Population (2025-12-31)
- • Total: 961
- • Density: 208/km^{2} (538/sq mi)
- Time zone: UTC+01:00 (CET)
- • Summer (DST): UTC+02:00 (CEST)
- Postal codes: 56414
- Dialling codes: 06435
- Vehicle registration: WW
- Website: Herschbach

= Herschbach, Wallmerod =

Herschbach (Oberwesterwald) (/de/) is an Ortsgemeinde – a municipality belonging to a Verbandsgemeinde – in the Westerwaldkreis in Rhineland-Palatinate, Germany. It belongs to the Verbandsgemeinde of Wallmerod, a kind of collective municipality.

==Geography==

The municipality lies in the Westerwald between Montabaur and Hachenburg. Herschbach has two outlying centres named Wahnscheid and Lochheim.

==History==
In 1290, Herschbach had its first documentary mention as Haderichsbach.

==Politics==

The municipal council is made up of 12 council members who were elected in a majority vote in a municipal election on 7 June 2009.

==Economy and infrastructure==
Herschbach is located in the zone 423 of the transport association Verkehrsverbund Rhein-Mosel (VRM).

Running right through the municipality is Bundesstraße 8, linking Limburg an der Lahn and Hennef (Sieg).
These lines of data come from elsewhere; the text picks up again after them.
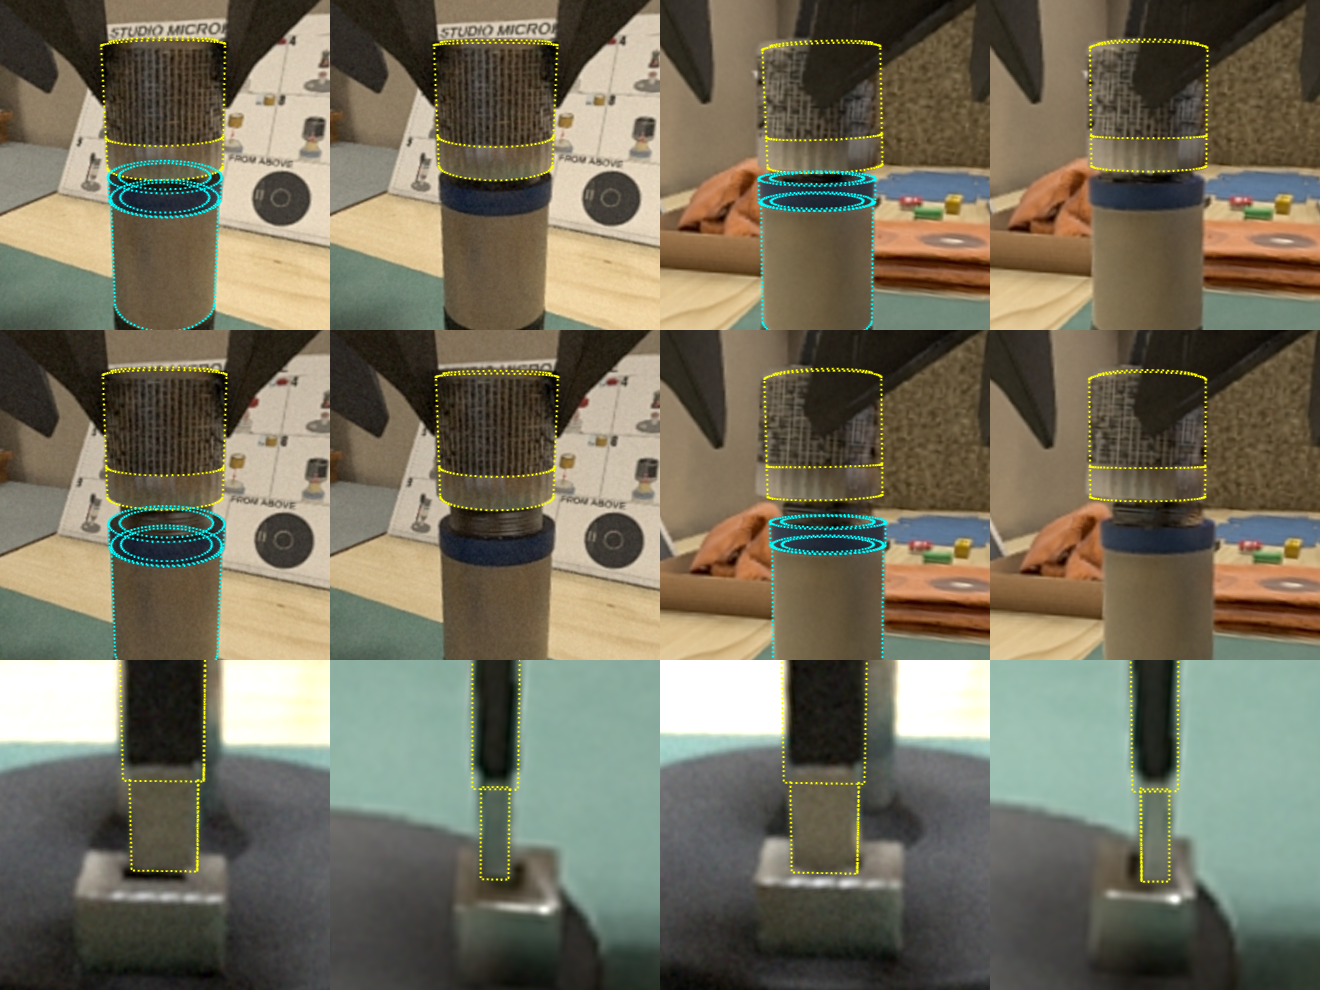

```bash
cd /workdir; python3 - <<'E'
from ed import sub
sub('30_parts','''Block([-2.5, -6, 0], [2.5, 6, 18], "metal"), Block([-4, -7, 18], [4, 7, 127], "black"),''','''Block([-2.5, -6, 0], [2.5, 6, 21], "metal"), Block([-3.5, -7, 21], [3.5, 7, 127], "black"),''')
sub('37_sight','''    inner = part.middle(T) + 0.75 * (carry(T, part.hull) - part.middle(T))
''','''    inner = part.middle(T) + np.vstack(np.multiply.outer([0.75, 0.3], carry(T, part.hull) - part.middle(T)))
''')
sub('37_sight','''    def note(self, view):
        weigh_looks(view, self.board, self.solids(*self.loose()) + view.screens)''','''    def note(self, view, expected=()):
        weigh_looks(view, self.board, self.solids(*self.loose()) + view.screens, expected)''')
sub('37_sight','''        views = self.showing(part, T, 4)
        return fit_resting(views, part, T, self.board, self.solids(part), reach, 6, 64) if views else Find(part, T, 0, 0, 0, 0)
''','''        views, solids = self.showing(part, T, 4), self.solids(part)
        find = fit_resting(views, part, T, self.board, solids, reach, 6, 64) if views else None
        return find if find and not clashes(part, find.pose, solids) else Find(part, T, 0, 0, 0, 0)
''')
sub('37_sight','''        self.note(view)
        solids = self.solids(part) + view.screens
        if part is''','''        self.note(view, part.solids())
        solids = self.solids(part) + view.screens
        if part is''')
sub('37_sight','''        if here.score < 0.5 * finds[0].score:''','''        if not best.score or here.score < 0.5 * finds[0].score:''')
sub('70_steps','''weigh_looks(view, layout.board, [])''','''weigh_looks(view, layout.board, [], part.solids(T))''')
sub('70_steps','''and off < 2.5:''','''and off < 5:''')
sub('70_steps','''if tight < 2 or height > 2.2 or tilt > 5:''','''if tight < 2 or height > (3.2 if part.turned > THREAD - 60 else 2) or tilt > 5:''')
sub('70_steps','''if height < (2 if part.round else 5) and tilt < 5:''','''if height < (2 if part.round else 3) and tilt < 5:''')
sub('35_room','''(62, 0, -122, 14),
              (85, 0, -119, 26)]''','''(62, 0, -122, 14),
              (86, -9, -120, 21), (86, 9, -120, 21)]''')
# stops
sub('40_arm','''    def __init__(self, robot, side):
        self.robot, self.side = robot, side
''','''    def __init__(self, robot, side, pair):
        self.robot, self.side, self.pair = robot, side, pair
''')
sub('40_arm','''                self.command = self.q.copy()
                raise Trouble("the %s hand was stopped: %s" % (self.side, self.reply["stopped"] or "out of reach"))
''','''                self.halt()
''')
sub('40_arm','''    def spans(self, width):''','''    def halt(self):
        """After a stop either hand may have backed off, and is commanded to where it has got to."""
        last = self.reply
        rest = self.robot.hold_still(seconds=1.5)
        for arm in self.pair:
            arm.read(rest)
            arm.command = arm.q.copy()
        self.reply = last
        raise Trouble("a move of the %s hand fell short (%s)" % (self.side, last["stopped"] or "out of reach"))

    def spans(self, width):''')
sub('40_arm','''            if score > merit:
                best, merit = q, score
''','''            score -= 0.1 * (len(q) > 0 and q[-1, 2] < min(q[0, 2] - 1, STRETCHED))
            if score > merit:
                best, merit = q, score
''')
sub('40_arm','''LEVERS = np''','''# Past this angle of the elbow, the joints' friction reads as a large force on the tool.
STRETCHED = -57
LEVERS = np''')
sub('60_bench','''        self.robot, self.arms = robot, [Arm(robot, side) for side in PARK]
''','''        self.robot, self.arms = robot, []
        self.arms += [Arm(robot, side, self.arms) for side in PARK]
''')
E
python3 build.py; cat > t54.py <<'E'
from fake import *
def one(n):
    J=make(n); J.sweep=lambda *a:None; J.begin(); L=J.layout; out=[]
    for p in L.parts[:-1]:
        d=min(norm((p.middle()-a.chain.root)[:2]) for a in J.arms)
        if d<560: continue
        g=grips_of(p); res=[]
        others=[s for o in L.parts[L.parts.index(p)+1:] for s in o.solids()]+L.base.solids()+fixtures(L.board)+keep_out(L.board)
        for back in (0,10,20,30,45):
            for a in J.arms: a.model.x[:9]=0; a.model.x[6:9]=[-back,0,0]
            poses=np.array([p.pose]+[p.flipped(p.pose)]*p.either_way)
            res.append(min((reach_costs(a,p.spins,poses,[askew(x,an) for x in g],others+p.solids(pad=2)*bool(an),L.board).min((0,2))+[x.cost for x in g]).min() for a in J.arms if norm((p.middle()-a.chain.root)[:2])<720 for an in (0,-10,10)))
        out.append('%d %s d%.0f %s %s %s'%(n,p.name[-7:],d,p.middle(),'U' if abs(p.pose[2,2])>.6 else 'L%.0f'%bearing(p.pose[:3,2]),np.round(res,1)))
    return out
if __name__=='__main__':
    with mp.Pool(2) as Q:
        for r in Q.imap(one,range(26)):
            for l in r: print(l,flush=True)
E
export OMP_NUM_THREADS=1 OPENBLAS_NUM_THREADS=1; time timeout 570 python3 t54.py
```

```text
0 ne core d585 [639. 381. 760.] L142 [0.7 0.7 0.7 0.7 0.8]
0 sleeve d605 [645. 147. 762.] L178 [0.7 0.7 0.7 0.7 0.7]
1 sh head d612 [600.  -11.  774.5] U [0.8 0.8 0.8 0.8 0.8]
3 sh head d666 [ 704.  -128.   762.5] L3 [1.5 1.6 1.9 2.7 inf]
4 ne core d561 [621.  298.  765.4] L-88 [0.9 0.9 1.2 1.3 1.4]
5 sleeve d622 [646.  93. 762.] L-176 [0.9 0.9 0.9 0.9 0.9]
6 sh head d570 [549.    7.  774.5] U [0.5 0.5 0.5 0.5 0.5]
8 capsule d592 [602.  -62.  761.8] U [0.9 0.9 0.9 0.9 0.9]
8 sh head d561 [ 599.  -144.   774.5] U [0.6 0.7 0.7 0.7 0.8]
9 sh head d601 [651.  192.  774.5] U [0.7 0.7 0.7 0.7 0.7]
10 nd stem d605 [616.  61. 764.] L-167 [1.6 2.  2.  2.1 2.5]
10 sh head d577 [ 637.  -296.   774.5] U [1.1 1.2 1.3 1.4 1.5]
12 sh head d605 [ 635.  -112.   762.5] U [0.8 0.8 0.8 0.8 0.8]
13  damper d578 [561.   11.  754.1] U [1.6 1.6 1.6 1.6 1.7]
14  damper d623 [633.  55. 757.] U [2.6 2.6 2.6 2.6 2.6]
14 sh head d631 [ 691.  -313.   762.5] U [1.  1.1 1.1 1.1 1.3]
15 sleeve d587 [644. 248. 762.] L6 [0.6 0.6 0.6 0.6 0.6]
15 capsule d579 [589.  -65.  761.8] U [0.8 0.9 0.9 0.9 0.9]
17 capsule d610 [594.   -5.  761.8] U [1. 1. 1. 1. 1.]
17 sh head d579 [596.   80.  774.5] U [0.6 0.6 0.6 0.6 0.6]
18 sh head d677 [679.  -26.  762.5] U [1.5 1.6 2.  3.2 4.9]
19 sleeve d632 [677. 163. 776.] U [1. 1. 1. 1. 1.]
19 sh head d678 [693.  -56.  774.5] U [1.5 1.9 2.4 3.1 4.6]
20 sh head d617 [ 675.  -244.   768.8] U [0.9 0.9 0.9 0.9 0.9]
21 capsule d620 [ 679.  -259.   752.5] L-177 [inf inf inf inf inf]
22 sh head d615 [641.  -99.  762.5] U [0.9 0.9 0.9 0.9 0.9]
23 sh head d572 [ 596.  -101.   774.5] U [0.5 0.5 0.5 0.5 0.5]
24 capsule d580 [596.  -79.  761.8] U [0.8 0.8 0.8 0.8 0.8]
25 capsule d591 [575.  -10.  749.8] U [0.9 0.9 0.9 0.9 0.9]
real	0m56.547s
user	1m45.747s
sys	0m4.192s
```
The nearest Autobahn interchange is Montabaur on the A 3 (Cologne-Frankfurt), some 11 km.

Herschbach was connected to the Cross Westerwald railway (Montabaur - Wallmerod - Westerburg - Rennerod - Herborn), but nowadays this line between Montabaur and Wallmerod is only in service for fright trains and from Fehl-Ritzhausen to Rennerod station touristic Railbike tours take place, organized by the interest group IG Westerwald-Querbahn e. V. (IWQ).

Today nearest train stops are Steinefrenz (line RB29) and Westerburg (line RB90).

The nearest InterCityExpress stop is the railway station at Montabaur on the Cologne-Frankfurt high-speed rail line.